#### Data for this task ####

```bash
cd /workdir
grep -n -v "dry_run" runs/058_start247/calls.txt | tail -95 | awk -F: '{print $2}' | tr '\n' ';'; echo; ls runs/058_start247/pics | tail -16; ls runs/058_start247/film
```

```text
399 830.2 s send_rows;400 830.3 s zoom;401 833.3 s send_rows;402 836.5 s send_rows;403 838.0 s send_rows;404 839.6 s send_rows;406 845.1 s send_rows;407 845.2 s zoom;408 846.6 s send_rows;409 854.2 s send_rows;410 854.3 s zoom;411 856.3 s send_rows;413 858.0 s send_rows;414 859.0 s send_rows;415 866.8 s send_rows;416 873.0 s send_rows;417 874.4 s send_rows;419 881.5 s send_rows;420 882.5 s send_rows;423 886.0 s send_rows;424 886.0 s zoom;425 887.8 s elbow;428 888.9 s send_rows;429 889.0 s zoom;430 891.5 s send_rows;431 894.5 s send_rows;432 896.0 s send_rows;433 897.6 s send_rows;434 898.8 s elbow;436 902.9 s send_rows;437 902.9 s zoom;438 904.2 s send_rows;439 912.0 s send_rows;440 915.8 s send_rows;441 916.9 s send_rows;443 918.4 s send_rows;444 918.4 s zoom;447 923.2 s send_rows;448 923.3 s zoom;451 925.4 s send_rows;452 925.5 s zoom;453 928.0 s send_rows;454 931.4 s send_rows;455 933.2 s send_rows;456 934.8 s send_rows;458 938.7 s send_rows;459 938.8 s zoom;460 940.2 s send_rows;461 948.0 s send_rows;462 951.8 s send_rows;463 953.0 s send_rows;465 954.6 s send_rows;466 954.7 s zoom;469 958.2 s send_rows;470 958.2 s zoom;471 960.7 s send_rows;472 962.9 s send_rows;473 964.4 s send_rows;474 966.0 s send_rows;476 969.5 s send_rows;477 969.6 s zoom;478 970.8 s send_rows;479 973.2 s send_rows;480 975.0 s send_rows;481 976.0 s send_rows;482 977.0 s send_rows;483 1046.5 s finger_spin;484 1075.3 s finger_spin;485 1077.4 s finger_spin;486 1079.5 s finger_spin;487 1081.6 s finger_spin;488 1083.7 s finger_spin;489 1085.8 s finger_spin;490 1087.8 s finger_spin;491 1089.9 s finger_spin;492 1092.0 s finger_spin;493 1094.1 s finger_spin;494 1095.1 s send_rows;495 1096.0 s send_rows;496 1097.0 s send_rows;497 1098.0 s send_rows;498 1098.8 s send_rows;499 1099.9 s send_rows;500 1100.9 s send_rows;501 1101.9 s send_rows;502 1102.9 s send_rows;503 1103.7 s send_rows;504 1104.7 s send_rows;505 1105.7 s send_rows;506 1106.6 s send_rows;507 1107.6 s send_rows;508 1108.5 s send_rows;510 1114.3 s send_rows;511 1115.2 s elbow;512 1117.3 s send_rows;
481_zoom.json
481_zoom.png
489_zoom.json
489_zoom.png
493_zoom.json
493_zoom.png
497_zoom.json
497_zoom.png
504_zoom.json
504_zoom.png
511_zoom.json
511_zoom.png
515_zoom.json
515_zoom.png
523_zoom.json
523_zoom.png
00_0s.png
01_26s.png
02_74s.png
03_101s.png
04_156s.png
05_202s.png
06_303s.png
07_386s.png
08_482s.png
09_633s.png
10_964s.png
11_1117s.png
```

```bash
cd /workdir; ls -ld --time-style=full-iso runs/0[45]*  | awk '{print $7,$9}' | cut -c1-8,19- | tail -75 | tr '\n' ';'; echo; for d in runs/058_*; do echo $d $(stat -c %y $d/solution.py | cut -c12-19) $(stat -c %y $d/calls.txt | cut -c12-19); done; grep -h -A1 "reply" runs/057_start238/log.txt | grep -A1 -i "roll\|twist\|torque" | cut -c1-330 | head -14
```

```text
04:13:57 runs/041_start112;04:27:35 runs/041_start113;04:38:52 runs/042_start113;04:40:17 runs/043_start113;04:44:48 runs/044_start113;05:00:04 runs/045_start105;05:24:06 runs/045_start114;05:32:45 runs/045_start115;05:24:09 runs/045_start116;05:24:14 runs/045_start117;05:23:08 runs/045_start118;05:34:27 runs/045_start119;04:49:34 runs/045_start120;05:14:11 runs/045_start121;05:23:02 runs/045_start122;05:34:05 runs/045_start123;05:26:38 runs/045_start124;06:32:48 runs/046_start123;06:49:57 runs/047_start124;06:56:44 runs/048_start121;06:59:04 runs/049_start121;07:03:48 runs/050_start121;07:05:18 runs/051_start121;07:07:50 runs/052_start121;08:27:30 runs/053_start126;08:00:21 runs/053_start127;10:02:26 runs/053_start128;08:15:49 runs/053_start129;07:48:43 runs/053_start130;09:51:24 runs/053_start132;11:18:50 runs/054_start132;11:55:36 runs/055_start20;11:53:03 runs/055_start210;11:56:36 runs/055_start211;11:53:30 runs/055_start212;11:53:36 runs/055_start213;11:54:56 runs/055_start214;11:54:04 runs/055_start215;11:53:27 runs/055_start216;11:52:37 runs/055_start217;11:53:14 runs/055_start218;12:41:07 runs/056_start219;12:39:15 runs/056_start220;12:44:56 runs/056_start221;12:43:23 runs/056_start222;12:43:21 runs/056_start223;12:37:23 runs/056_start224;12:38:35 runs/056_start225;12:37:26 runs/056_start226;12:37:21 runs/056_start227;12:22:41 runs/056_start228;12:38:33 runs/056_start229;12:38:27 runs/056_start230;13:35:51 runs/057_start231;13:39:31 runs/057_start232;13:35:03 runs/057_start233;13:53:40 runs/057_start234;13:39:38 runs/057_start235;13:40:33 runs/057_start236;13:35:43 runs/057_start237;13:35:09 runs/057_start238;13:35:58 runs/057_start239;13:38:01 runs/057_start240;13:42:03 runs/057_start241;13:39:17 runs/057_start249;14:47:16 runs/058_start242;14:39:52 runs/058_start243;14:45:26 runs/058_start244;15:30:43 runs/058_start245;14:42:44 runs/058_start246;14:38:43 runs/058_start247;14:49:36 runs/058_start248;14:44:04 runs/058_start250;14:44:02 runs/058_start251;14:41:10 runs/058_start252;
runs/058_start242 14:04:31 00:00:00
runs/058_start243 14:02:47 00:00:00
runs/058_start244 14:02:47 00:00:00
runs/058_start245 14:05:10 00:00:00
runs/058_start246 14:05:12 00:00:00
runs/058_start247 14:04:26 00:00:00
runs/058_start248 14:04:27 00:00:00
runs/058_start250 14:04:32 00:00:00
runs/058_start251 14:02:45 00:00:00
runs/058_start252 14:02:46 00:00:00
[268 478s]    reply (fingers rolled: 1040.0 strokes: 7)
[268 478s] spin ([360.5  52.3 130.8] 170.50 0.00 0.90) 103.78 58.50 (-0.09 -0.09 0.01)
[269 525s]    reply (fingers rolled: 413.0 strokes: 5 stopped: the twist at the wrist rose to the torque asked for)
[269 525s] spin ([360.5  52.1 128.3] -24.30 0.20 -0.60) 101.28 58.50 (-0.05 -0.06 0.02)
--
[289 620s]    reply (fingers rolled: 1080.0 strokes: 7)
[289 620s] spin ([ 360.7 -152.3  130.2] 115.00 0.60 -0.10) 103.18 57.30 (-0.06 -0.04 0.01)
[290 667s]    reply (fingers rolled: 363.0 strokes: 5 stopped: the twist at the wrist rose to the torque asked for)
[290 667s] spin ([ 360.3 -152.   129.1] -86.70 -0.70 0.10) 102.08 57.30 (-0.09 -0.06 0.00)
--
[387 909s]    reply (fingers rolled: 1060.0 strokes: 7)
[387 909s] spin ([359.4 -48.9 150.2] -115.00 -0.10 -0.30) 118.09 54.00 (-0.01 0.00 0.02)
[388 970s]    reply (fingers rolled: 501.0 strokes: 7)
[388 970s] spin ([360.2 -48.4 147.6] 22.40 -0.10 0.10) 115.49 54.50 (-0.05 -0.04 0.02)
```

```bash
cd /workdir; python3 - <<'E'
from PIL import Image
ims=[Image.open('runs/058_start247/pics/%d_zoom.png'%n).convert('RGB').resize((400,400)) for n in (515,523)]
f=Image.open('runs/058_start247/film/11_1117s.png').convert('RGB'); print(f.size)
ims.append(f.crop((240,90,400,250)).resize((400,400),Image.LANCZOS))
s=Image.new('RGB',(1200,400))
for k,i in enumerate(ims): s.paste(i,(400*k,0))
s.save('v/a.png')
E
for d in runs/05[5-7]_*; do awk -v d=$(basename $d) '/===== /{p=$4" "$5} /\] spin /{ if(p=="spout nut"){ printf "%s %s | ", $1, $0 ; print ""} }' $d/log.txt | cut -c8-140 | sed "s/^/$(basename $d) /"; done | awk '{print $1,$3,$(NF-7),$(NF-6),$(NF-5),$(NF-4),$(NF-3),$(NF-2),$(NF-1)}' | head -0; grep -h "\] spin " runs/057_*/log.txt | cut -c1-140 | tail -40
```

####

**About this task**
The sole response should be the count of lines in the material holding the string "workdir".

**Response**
3